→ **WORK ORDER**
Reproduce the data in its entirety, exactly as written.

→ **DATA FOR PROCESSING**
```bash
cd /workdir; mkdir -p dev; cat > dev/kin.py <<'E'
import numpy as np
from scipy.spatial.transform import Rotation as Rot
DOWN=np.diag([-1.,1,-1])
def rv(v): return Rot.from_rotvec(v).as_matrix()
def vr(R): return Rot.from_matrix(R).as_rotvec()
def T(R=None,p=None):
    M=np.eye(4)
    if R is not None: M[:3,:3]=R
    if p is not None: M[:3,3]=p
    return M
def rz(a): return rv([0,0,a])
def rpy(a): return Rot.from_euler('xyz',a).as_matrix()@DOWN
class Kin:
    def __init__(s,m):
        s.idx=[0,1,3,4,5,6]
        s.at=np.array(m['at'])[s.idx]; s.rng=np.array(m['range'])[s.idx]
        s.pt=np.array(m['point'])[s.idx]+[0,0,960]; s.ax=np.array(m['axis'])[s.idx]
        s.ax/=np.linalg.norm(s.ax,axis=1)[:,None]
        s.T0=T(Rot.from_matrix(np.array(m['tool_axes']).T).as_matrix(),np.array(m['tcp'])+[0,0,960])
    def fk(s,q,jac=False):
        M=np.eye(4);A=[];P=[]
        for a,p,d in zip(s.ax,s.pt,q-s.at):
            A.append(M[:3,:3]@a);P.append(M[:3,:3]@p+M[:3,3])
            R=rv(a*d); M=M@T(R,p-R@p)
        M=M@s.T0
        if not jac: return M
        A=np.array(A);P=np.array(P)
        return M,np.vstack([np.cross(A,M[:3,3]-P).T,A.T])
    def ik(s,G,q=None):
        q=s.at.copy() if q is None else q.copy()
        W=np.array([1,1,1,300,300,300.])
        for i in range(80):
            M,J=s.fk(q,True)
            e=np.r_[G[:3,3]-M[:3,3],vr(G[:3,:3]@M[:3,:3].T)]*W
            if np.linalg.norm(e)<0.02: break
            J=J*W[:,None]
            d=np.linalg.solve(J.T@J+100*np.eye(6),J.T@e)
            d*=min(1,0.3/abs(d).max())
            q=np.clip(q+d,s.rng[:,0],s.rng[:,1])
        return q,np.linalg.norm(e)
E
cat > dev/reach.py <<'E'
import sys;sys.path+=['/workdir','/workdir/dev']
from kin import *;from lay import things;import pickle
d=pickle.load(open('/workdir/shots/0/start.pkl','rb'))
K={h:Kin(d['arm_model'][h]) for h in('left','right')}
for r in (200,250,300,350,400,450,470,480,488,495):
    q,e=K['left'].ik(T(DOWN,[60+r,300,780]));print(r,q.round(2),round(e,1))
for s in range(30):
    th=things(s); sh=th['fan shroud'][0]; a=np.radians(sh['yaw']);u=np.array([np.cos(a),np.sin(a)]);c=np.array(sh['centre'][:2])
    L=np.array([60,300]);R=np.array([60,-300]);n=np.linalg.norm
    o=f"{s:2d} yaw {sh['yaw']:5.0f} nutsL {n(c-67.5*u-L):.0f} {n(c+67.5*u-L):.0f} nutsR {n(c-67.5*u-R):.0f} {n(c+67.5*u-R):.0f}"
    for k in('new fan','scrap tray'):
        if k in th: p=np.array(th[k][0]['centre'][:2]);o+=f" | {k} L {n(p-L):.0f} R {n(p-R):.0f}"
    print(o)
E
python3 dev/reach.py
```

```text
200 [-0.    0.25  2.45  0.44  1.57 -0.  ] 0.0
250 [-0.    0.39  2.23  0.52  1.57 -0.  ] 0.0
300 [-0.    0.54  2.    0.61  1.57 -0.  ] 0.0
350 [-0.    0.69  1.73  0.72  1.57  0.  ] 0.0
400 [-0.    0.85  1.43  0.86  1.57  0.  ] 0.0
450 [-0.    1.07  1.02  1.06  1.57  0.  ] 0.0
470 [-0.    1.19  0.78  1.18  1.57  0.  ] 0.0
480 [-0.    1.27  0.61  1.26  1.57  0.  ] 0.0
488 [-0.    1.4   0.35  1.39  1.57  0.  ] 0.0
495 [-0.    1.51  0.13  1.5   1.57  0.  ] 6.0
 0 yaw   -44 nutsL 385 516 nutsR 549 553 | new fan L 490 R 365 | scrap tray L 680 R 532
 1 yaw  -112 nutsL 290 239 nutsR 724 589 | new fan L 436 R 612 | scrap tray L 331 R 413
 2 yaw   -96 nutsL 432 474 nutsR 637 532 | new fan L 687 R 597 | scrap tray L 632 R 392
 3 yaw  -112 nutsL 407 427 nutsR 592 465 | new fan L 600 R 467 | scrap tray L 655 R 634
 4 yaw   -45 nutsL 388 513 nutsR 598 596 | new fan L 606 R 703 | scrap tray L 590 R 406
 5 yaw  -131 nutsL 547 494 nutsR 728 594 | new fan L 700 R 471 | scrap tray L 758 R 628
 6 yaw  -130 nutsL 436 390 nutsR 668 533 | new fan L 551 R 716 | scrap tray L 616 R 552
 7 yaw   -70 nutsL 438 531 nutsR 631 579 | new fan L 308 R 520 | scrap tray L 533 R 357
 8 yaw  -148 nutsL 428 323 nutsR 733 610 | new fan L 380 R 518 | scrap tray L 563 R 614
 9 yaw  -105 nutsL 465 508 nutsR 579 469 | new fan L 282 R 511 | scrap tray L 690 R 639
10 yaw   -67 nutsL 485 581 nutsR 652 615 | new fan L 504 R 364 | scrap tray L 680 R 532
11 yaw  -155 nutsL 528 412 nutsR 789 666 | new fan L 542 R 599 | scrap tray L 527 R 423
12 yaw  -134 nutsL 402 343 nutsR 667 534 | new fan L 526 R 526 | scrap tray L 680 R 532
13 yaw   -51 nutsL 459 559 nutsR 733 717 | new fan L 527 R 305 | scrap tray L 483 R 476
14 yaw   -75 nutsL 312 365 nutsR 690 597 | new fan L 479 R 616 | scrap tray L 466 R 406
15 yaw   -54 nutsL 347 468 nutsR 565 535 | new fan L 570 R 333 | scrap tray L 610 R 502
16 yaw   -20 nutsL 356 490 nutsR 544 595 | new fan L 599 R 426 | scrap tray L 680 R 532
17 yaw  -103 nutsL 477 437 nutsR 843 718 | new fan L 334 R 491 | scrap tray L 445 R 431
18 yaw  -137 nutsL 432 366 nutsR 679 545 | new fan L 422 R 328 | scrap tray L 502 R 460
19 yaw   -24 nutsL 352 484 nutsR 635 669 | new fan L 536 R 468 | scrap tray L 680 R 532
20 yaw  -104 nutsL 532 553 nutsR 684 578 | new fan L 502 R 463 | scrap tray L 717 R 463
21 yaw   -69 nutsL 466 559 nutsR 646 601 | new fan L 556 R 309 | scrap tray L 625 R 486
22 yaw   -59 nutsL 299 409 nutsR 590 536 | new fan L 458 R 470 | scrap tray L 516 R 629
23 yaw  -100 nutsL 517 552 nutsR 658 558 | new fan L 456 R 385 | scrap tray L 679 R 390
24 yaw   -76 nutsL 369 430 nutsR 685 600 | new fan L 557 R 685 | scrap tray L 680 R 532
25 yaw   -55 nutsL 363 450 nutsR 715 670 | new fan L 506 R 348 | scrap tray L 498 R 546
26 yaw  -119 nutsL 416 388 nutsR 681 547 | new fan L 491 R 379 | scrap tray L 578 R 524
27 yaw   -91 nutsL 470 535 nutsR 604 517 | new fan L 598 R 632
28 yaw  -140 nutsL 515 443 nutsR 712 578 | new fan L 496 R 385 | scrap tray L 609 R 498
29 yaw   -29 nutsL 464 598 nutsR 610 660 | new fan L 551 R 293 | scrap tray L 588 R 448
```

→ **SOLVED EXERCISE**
```bash
cd /workdir; mkdir -p dev; cat > dev/kin.py <<'E'
import numpy as np
from scipy.spatial.transform import Rotation as Rot
DOWN=np.diag([-1.,1,-1])
def rv(v): return Rot.from_rotvec(v).as_matrix()
def vr(R): return Rot.from_matrix(R).as_rotvec()
def T(R=None,p=None):
    M=np.eye(4)
    if R is not None: M[:3,:3]=R
    if p is not None: M[:3,3]=p
    return M
def rz(a): return rv([0,0,a])
def rpy(a): return Rot.from_euler('xyz',a).as_matrix()@DOWN
class Kin:
    def __init__(s,m):
        s.idx=[0,1,3,4,5,6]
        s.at=np.array(m['at'])[s.idx]; s.rng=np.array(m['range'])[s.idx]
        s.pt=np.array(m['point'])[s.idx]+[0,0,960]; s.ax=np.array(m['axis'])[s.idx]
        s.ax/=np.linalg.norm(s.ax,axis=1)[:,None]
        s.T0=T(Rot.from_matrix(np.array(m['tool_axes']).T).as_matrix(),np.array(m['tcp'])+[0,0,960])
    def fk(s,q,jac=False):
        M=np.eye(4);A=[];P=[]
        for a,p,d in zip(s.ax,s.pt,q-s.at):
            A.append(M[:3,:3]@a);P.append(M[:3,:3]@p+M[:3,3])
            R=rv(a*d); M=M@T(R,p-R@p)
        M=M@s.T0
        if not jac: return M
        A=np.array(A);P=np.array(P)
        return M,np.vstack([np.cross(A,M[:3,3]-P).T,A.T])
    def ik(s,G,q=None):
        q=s.at.copy() if q is None else q.copy()
        W=np.array([1,1,1,300,300,300.])
        for i in range(80):
            M,J=s.fk(q,True)
            e=np.r_[G[:3,3]-M[:3,3],vr(G[:3,:3]@M[:3,:3].T)]*W
            if np.linalg.norm(e)<0.02: break
            J=J*W[:,None]
            d=np.linalg.solve(J.T@J+100*np.eye(6),J.T@e)
            d*=min(1,0.3/abs(d).max())
            q=np.clip(q+d,s.rng[:,0],s.rng[:,1])
        return q,np.linalg.norm(e)
E
cat > dev/reach.py <<'E'
import sys;sys.path+=['/workdir','/workdir/dev']
from kin import *;from lay import things;import pickle
d=pickle.load(open('/workdir/shots/0/start.pkl','rb'))
K={h:Kin(d['arm_model'][h]) for h in('left','right')}
for r in (200,250,300,350,400,450,470,480,488,495):
    q,e=K['left'].ik(T(DOWN,[60+r,300,780]));print(r,q.round(2),round(e,1))
for s in range(30):
    th=things(s); sh=th['fan shroud'][0]; a=np.radians(sh['yaw']);u=np.array([np.cos(a),np.sin(a)]);c=np.array(sh['centre'][:2])
    L=np.array([60,300]);R=np.array([60,-300]);n=np.linalg.norm
    o=f"{s:2d} yaw {sh['yaw']:5.0f} nutsL {n(c-67.5*u-L):.0f} {n(c+67.5*u-L):.0f} nutsR {n(c-67.5*u-R):.0f} {n(c+67.5*u-R):.0f}"
    for k in('new fan','scrap tray'):
        if k in th: p=np.array(th[k][0]['centre'][:2]);o+=f" | {k} L {n(p-L):.0f} R {n(p-R):.0f}"
    print(o)
E
python3 dev/reach.py
```

```text
200 [-0.    0.25  2.45  0.44  1.57 -0.  ] 0.0
250 [-0.    0.39  2.23  0.52  1.57 -0.  ] 0.0
300 [-0.    0.54  2.    0.61  1.57 -0.  ] 0.0
350 [-0.    0.69  1.73  0.72  1.57  0.  ] 0.0
400 [-0.    0.85  1.43  0.86  1.57  0.  ] 0.0
450 [-0.    1.07  1.02  1.06  1.57  0.  ] 0.0
470 [-0.    1.19  0.78  1.18  1.57  0.  ] 0.0
480 [-0.    1.27  0.61  1.26  1.57  0.  ] 0.0
488 [-0.    1.4   0.35  1.39  1.57  0.  ] 0.0
495 [-0.    1.51  0.13  1.5   1.57  0.  ] 6.0
 0 yaw   -44 nutsL 385 516 nutsR 549 553 | new fan L 490 R 365 | scrap tray L 680 R 532
 1 yaw  -112 nutsL 290 239 nutsR 724 589 | new fan L 436 R 612 | scrap tray L 331 R 413
 2 yaw   -96 nutsL 432 474 nutsR 637 532 | new fan L 687 R 597 | scrap tray L 632 R 392
 3 yaw  -112 nutsL 407 427 nutsR 592 465 | new fan L 600 R 467 | scrap tray L 655 R 634
 4 yaw   -45 nutsL 388 513 nutsR 598 596 | new fan L 606 R 703 | scrap tray L 590 R 406
 5 yaw  -131 nutsL 547 494 nutsR 728 594 | new fan L 700 R 471 | scrap tray L 758 R 628
 6 yaw  -130 nutsL 436 390 nutsR 668 533 | new fan L 551 R 716 | scrap tray L 616 R 552
 7 yaw   -70 nutsL 438 531 nutsR 631 579 | new fan L 308 R 520 | scrap tray L 533 R 357
 8 yaw  -148 nutsL 428 323 nutsR 733 610 | new fan L 380 R 518 | scrap tray L 563 R 614
 9 yaw  -105 nutsL 465 508 nutsR 579 469 | new fan L 282 R 511 | scrap tray L 690 R 639
10 yaw   -67 nutsL 485 581 nutsR 652 615 | new fan L 504 R 364 | scrap tray L 680 R 532
11 yaw  -155 nutsL 528 412 nutsR 789 666 | new fan L 542 R 599 | scrap tray L 527 R 423
12 yaw  -134 nutsL 402 343 nutsR 667 534 | new fan L 526 R 526 | scrap tray L 680 R 532
13 yaw   -51 nutsL 459 559 nutsR 733 717 | new fan L 527 R 305 | scrap tray L 483 R 476
14 yaw   -75 nutsL 312 365 nutsR 690 597 | new fan L 479 R 616 | scrap tray L 466 R 406
15 yaw   -54 nutsL 347 468 nutsR 565 535 | new fan L 570 R 333 | scrap tray L 610 R 502
16 yaw   -20 nutsL 356 490 nutsR 544 595 | new fan L 599 R 426 | scrap tray L 680 R 532
17 yaw  -103 nutsL 477 437 nutsR 843 718 | new fan L 334 R 491 | scrap tray L 445 R 431
18 yaw  -137 nutsL 432 366 nutsR 679 545 | new fan L 422 R 328 | scrap tray L 502 R 460
19 yaw   -24 nutsL 352 484 nutsR 635 669 | new fan L 536 R 468 | scrap tray L 680 R 532
20 yaw  -104 nutsL 532 553 nutsR 684 578 | new fan L 502 R 463 | scrap tray L 717 R 463
21 yaw   -69 nutsL 466 559 nutsR 646 601 | new fan L 556 R 309 | scrap tray L 625 R 486
22 yaw   -59 nutsL 299 409 nutsR 590 536 | new fan L 458 R 470 | scrap tray L 516 R 629
23 yaw  -100 nutsL 517 552 nutsR 658 558 | new fan L 456 R 385 | scrap tray L 679 R 390
24 yaw   -76 nutsL 369 430 nutsR 685 600 | new fan L 557 R 685 | scrap tray L 680 R 532
25 yaw   -55 nutsL 363 450 nutsR 715 670 | new fan L 506 R 348 | scrap tray L 498 R 546
26 yaw  -119 nutsL 416 388 nutsR 681 547 | new fan L 491 R 379 | scrap tray L 578 R 524
27 yaw   -91 nutsL 470 535 nutsR 604 517 | new fan L 598 R 632
28 yaw  -140 nutsL 515 443 nutsR 712 578 | new fan L 496 R 385 | scrap tray L 609 R 498
29 yaw   -29 nutsL 464 598 nutsR 610 660 | new fan L 551 R 293 | scrap tray L 588 R 448
```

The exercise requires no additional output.